There is growing evidence, however, that too much pain can cause damage and even death. When pain is controlled, medications for the underlying disease or disorder tend to work better. Opioid analgesia is one of the most prolife therapies that we have to offer patients with cancer pain, and there is no reason to think that patients with other diseases are any less deserving of relief or that their pain is any less amenable to treatment. Although there is currently no ideal analgesic for chronic pain, medications that act on µ-opioid receptors are the closest thing that we have.


Assessment of Pain

One of the main problems in assessing patients with chronic pain is that the physical examination and laboratory tests often do not provide the information necessary to gauge severity and assess outcomes. Various survey instruments and visual analogue scales that allow precise measurements of pain are available but used only rarely. Pain is generally assessed indirectly, which why it is so important to listen to--and believe--patients when they say that they are in pain.

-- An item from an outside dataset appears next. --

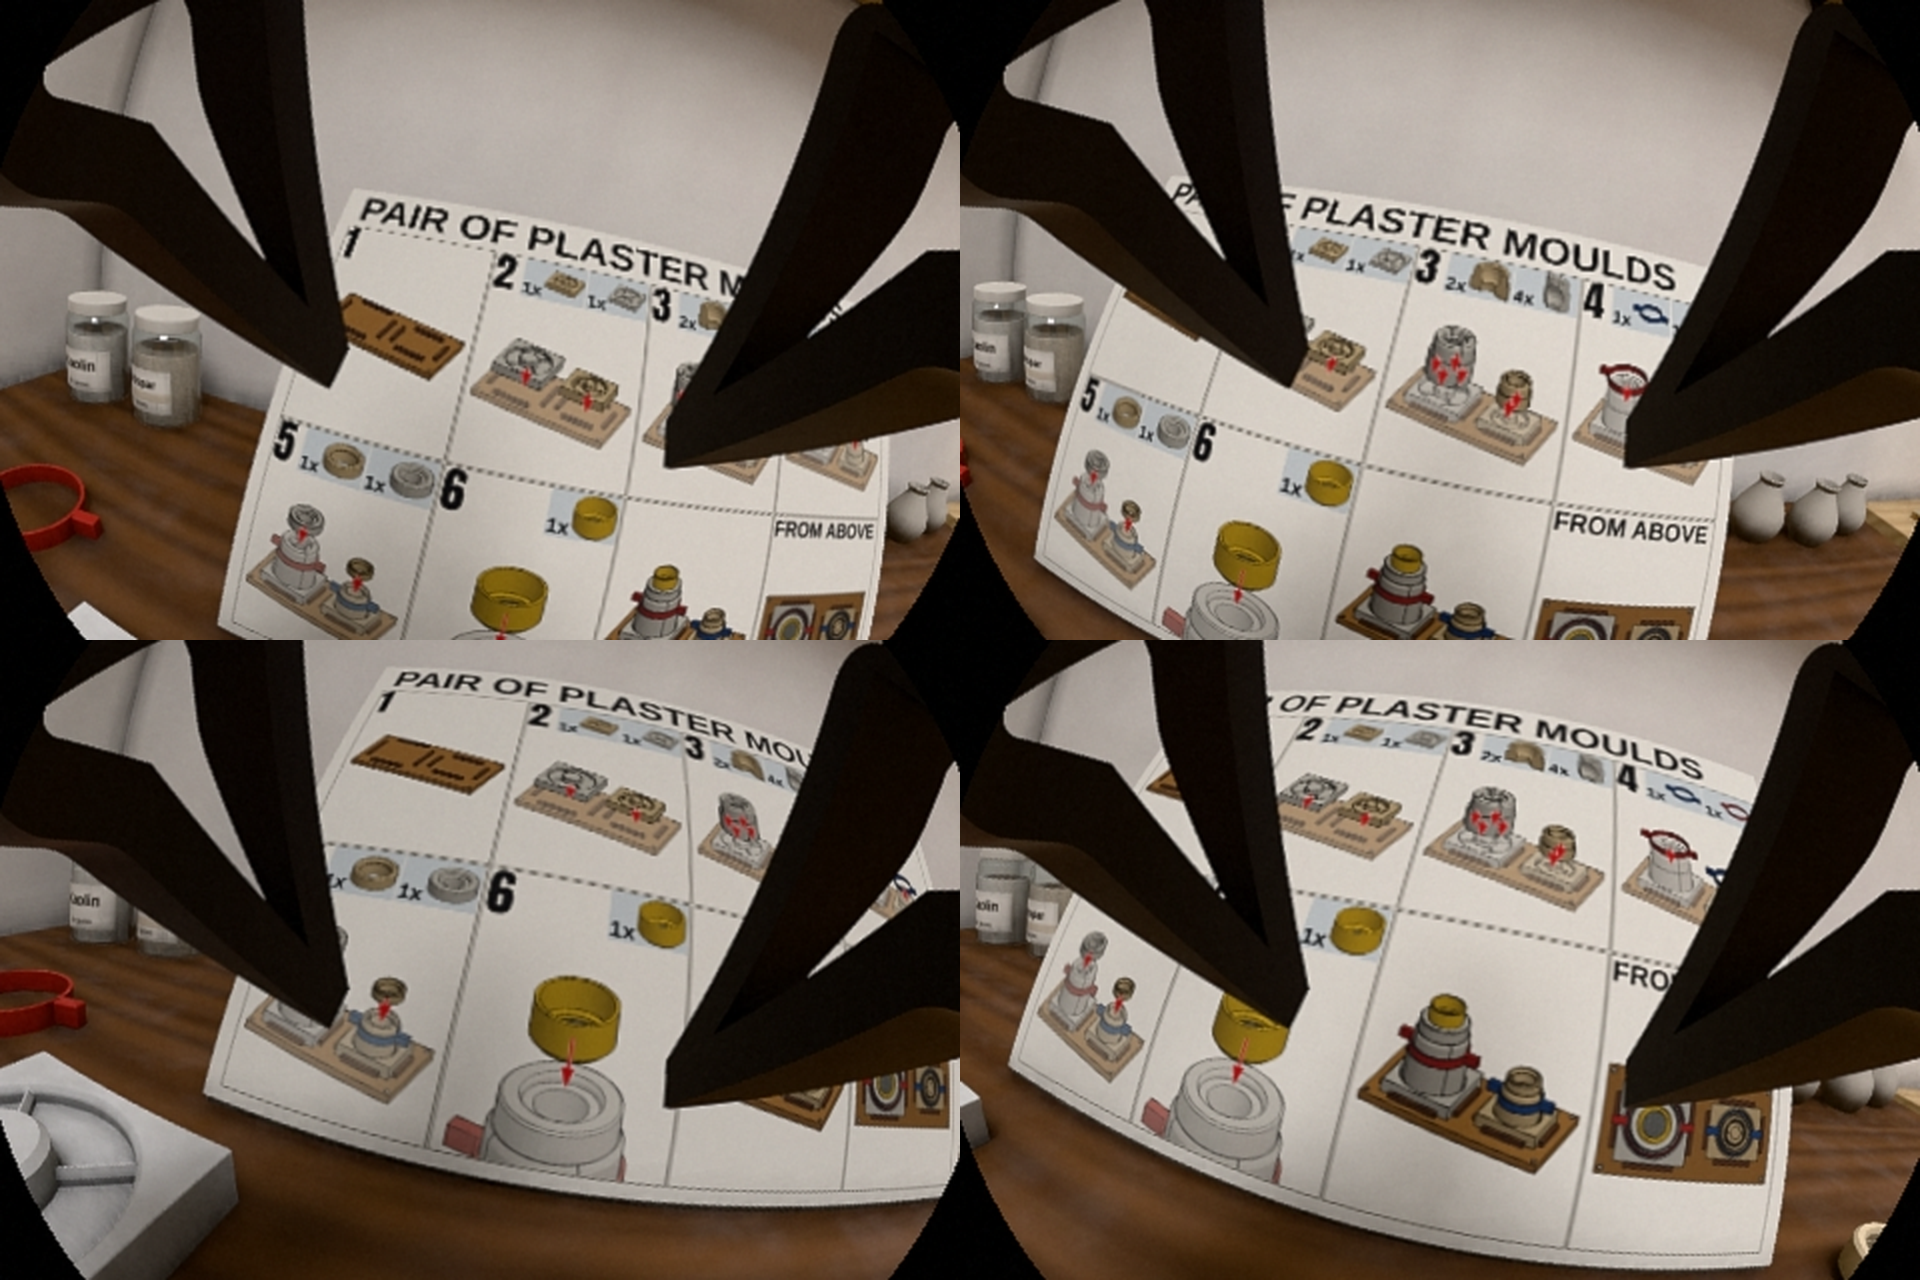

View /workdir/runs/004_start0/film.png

Some physicians apparently have difficulty with that. Many of my patients with chronic pain have been refused treatment by previous caregivers who apparently believed that their pain was not real. Even after undergoing painful procedures and surgeries that failed to bring relief, some of these patients were labeled as drug-seekers when they continued to ask for help. They had to contend not only with the pain but also with feelings of frustration, isolation, and abandonment by those on whom they had most relied.

In some cases, physicians may be well informed about pain mechanisms but lack an organized approach to the individual assessment of pain. A comprehensive evaluation of patients with chronic pain syndromes can be time-consuming and often requires more data than can be obtained in a few brief clinic visits. I have found the following operational format to be particularly useful, both in gauging the severity of pain and in determining the degree of disability:

1) The patient's perception. Asking the patient to keep a pain diary that includes numerical scales can help to objectify the pain. If it is understood that the physician will review the diary carefully, the patient will not have to act out a month's worth of pain at every appointment. The diary can also be an important aid in identifying exacerbating or ameliorating factors and developing more effective strategies to cope with the pain such as behavioral changes or the preemptive use of analgesics in certain situations.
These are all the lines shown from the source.